Designed to help answer the question, ‘what works best when it comes to engaging men and boys for gender equality?’, a valuable new evidence review called Engendering Men: A Collaborative Review of Evidence on Men and Boys in Social Change and Gender Equality, assesses trends and shifts in related social norms and structures over the past 20 years; successful policies and programmes and implications for best practice; and future directions for promoting men’s and boys’ support for gender equality.
The goal is to move beyond a narrow individualistic programmatic focus and attempt to achieve a broader and more comprehensive understanding of the interplay between laws, policies and institutional practices in achieving gender equality and the most effective pathways for sustainable change that take into account individual, community and structural factors.

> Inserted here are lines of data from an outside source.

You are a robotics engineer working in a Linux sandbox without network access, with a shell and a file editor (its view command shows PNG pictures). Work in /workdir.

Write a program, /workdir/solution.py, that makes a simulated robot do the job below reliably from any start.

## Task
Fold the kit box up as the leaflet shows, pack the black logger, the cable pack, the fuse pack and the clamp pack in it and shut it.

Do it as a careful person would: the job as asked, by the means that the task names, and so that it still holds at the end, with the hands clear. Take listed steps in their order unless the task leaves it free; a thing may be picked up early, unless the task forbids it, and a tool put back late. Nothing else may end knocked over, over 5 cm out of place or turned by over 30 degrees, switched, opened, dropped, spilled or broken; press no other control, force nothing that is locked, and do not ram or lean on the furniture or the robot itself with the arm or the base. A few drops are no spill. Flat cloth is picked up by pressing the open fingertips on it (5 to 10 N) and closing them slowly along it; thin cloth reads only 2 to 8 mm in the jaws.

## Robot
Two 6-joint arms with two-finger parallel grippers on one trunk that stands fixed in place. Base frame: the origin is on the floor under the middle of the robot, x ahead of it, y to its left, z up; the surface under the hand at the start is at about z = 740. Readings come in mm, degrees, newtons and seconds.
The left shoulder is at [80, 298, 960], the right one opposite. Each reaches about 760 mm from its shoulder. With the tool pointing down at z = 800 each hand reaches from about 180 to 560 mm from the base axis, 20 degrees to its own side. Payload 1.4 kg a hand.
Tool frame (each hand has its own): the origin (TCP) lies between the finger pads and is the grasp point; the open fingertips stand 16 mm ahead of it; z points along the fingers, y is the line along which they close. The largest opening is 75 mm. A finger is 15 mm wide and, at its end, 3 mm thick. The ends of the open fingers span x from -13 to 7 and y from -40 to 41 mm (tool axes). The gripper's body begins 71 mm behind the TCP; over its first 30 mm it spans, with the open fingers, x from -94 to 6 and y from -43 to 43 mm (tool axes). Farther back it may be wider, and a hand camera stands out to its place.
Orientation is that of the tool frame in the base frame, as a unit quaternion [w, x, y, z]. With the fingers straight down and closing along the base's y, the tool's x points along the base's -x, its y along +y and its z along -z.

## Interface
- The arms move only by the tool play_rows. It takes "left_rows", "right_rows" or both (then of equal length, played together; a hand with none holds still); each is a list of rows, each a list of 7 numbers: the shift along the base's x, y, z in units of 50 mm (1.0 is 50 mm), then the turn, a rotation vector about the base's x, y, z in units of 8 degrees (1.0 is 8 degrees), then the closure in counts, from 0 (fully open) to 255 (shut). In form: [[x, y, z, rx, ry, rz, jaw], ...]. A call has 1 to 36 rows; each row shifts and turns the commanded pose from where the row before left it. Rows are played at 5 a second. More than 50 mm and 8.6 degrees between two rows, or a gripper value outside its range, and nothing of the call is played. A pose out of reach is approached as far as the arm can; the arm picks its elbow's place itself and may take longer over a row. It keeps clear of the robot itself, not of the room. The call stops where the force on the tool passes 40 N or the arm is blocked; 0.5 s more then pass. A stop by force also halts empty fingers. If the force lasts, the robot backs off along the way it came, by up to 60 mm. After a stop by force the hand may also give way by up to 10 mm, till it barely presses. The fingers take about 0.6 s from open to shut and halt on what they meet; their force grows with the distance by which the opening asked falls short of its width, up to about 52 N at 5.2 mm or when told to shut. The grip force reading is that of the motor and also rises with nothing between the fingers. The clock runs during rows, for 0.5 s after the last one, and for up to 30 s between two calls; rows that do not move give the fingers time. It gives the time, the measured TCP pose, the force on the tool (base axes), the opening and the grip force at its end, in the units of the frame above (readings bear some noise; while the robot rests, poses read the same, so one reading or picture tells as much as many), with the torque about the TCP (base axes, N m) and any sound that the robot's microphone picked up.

The evidence review aims to cultivate stronger leadership for working with boys and men to promote gender equality, by gathering, interrelating, analysing and strategically disseminating evidence and lessons in targeted and accessible formats for improved learning, policy and practice.
The chapters cover the following themes:
- Introduction: Framing the evidence and shifting social norms
2. Poverty, work and employment
3. Fatherhood, unpaid care and the care economy
4. Education
5. Sexual health and rights
6. Health and wellbeing
7. Sexual and gender-based violence
8. Conflict, security and peace-building
9. Public and political participation
It is part of a two-year project undertaken by the Institute of Development Studies and MeEngage Alliance co-chairs Promundo-US and Sonke Gender Justice, with funding from the UK Department for International DevelopmentDFID). The report is housed on IDS’s new Engendering Men: Evidence on Routes to Gender Equality’ (EMERGE) library: http://menandboys.ids.ac.uk/men-boys-and-gender-equality/evidence/review-findings
Also featured on the EMERGE website is a four-page preview of the evidence report.